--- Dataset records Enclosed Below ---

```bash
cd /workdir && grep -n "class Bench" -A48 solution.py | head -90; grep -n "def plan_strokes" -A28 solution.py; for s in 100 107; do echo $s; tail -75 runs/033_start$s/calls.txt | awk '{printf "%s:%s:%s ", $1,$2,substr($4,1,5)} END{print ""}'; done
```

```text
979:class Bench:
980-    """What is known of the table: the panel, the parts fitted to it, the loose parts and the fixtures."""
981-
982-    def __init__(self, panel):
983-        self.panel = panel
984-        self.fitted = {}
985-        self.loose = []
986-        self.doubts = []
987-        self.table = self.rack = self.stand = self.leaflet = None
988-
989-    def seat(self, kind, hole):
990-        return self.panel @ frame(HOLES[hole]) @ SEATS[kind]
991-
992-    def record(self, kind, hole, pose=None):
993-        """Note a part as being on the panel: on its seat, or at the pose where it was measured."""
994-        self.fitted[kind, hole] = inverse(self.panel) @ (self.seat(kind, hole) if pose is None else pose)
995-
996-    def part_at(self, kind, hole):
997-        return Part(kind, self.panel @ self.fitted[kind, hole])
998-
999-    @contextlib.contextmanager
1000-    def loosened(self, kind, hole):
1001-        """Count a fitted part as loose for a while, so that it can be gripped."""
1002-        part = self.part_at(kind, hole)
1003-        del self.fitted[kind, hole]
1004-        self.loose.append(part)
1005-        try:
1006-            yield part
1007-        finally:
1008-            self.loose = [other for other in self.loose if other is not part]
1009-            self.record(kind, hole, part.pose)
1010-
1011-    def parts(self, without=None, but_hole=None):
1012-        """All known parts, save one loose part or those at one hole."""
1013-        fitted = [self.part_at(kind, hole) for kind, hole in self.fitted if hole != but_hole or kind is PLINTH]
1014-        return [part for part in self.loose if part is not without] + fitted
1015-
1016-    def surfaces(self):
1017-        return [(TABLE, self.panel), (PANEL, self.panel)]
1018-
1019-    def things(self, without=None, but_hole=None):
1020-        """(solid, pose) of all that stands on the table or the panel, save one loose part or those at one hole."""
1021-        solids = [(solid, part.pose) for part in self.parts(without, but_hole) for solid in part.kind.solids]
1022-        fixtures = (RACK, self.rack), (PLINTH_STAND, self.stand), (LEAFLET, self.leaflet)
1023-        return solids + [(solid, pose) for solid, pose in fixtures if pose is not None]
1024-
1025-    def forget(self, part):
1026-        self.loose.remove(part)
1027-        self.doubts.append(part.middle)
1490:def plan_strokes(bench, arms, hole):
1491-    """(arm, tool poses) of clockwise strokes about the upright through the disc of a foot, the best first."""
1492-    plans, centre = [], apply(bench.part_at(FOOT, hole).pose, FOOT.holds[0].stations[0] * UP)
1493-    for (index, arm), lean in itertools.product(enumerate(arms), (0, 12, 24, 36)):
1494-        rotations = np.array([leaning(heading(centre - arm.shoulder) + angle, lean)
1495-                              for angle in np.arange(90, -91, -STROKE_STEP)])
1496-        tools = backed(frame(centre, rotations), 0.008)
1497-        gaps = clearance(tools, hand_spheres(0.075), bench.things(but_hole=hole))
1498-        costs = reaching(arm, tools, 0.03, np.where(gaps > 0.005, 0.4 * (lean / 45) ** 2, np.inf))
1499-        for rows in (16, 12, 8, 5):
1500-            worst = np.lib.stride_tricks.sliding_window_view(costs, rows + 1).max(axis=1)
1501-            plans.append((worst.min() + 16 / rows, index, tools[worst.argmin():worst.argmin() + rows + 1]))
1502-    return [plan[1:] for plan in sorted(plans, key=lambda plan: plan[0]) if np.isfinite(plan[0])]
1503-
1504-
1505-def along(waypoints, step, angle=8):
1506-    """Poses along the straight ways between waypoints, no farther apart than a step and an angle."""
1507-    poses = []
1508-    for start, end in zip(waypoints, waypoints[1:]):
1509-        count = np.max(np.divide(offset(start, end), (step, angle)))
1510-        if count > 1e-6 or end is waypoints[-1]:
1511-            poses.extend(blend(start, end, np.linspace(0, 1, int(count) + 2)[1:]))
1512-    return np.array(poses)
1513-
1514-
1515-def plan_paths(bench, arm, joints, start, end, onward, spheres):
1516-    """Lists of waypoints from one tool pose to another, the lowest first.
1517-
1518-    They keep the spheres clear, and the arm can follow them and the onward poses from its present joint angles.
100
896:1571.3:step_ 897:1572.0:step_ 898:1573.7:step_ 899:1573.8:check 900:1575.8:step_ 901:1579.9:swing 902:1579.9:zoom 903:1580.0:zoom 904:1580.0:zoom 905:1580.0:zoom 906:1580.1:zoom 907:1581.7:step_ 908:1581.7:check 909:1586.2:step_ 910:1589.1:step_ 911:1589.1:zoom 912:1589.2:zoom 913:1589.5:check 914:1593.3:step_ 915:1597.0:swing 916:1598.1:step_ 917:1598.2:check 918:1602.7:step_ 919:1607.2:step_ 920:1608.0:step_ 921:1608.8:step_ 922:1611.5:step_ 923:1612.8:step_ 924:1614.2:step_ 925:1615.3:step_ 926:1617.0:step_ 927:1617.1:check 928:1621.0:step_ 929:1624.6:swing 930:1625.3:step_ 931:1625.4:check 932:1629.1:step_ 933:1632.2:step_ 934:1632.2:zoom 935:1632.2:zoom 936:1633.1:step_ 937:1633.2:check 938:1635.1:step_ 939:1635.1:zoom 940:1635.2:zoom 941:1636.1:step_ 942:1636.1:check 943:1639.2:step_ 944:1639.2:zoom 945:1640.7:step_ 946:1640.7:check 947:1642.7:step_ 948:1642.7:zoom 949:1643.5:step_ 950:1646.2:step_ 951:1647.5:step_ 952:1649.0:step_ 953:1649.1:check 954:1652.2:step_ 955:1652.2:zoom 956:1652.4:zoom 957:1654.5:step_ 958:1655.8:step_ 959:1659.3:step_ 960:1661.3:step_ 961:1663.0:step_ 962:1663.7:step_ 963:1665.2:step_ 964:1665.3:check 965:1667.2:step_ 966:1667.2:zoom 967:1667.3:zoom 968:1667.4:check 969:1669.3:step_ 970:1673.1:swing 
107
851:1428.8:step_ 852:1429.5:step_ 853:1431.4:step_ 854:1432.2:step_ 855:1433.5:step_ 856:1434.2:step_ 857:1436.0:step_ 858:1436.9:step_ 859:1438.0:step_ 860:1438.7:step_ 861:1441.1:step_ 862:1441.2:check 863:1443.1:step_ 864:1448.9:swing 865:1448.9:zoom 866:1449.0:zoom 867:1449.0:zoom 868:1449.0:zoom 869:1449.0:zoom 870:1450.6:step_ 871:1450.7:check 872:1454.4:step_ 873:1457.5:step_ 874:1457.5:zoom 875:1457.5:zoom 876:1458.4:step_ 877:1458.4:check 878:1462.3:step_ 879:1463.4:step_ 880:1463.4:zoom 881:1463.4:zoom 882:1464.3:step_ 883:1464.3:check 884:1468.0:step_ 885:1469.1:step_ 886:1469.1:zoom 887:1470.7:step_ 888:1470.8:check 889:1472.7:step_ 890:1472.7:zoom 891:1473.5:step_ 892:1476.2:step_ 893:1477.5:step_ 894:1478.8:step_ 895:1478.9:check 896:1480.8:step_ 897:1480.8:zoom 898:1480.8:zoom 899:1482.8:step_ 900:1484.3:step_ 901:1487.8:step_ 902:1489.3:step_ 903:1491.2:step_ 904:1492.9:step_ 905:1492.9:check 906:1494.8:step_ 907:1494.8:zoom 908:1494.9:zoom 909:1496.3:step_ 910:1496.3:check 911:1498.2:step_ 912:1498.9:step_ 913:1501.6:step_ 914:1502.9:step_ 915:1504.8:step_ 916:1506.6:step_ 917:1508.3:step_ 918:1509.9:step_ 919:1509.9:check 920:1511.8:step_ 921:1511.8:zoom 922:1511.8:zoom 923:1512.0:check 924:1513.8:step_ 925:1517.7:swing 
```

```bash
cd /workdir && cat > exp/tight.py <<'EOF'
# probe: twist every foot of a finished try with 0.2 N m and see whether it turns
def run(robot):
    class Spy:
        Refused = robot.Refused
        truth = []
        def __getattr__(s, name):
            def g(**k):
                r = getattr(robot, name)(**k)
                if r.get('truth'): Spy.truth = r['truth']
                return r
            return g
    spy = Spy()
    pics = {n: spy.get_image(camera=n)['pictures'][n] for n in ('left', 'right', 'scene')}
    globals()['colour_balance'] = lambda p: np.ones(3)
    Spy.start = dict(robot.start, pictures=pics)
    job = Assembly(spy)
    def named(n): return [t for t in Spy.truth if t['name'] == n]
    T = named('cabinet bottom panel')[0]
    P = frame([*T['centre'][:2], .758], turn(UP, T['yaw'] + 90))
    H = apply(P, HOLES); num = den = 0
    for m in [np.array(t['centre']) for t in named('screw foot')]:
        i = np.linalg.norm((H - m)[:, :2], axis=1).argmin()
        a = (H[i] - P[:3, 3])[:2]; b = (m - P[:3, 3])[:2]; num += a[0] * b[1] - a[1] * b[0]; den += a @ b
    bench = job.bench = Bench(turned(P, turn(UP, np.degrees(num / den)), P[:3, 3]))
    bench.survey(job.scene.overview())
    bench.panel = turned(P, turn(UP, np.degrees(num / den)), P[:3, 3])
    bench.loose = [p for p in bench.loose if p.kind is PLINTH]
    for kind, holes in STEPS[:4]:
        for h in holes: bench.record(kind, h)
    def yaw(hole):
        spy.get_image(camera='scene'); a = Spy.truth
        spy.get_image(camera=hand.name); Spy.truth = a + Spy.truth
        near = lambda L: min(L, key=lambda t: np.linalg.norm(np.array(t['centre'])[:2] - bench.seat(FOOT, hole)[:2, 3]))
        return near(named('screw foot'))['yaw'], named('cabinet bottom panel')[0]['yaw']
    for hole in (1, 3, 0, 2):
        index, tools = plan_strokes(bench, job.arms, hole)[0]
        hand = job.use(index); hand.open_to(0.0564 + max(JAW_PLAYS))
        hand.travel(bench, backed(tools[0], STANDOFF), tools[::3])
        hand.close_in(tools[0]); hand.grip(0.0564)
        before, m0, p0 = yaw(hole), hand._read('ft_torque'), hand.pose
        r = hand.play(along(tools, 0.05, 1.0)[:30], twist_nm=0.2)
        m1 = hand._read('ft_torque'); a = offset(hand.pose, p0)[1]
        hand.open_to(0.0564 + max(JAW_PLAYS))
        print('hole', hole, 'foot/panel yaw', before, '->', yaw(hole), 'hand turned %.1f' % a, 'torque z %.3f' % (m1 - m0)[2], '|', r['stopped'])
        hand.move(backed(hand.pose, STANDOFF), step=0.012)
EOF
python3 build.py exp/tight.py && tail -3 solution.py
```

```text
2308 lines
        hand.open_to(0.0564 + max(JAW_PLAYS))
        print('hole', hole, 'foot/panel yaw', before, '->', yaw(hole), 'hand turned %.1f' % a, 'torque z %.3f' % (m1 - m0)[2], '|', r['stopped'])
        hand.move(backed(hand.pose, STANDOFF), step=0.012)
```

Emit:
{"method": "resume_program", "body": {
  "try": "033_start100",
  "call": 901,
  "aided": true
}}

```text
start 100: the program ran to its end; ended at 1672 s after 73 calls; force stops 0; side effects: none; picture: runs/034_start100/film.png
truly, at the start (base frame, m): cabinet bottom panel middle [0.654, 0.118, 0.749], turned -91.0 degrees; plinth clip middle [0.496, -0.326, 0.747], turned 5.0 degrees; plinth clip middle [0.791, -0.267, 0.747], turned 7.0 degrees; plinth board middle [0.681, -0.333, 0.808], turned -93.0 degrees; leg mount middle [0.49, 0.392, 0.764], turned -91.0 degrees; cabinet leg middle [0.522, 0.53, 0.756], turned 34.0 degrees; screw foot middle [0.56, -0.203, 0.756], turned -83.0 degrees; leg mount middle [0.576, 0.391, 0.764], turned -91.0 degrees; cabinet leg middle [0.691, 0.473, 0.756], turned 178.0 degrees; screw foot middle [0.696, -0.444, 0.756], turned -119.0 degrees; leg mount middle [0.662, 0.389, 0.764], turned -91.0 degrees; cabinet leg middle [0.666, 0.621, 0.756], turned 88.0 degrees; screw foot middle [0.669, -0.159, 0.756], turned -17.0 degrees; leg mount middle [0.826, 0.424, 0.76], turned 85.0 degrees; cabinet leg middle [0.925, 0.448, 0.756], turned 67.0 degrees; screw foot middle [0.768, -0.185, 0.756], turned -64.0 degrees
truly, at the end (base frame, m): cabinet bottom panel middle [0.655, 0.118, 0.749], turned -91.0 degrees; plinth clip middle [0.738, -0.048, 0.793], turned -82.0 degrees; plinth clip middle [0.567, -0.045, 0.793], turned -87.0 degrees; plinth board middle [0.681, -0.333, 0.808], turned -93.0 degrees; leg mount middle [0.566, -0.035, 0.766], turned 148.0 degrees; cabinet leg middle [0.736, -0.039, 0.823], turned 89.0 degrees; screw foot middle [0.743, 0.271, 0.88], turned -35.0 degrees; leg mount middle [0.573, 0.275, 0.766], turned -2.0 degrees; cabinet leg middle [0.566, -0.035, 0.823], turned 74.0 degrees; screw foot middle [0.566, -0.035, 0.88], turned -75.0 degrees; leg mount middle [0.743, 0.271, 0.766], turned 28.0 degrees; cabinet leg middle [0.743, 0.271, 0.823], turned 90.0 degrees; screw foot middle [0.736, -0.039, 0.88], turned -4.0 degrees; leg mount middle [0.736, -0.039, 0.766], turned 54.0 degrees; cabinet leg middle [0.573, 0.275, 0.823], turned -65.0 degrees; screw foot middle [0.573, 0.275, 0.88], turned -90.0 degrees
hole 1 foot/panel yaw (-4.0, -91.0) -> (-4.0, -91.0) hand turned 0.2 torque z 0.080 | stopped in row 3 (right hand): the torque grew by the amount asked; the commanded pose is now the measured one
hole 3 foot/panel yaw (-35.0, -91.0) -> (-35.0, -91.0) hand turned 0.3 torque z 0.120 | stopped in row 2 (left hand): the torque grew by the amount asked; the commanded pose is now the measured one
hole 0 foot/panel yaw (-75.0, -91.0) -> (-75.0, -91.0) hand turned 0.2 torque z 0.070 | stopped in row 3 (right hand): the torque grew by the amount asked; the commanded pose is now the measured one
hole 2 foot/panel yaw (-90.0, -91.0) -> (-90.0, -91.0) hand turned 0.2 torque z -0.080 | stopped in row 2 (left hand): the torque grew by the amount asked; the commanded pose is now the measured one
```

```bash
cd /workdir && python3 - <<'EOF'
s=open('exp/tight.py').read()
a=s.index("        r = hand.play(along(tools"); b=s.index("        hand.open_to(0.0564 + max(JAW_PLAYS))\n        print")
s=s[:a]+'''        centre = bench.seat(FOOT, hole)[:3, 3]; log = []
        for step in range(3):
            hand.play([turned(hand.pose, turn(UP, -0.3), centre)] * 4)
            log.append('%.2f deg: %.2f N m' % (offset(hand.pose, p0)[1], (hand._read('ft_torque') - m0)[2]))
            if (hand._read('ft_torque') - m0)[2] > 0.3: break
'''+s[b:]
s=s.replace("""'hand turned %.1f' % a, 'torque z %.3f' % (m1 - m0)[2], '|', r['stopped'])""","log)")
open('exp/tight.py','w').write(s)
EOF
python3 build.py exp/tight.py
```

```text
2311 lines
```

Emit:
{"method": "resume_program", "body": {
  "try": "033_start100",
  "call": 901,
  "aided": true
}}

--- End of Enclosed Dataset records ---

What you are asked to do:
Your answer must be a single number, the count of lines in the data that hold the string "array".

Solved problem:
4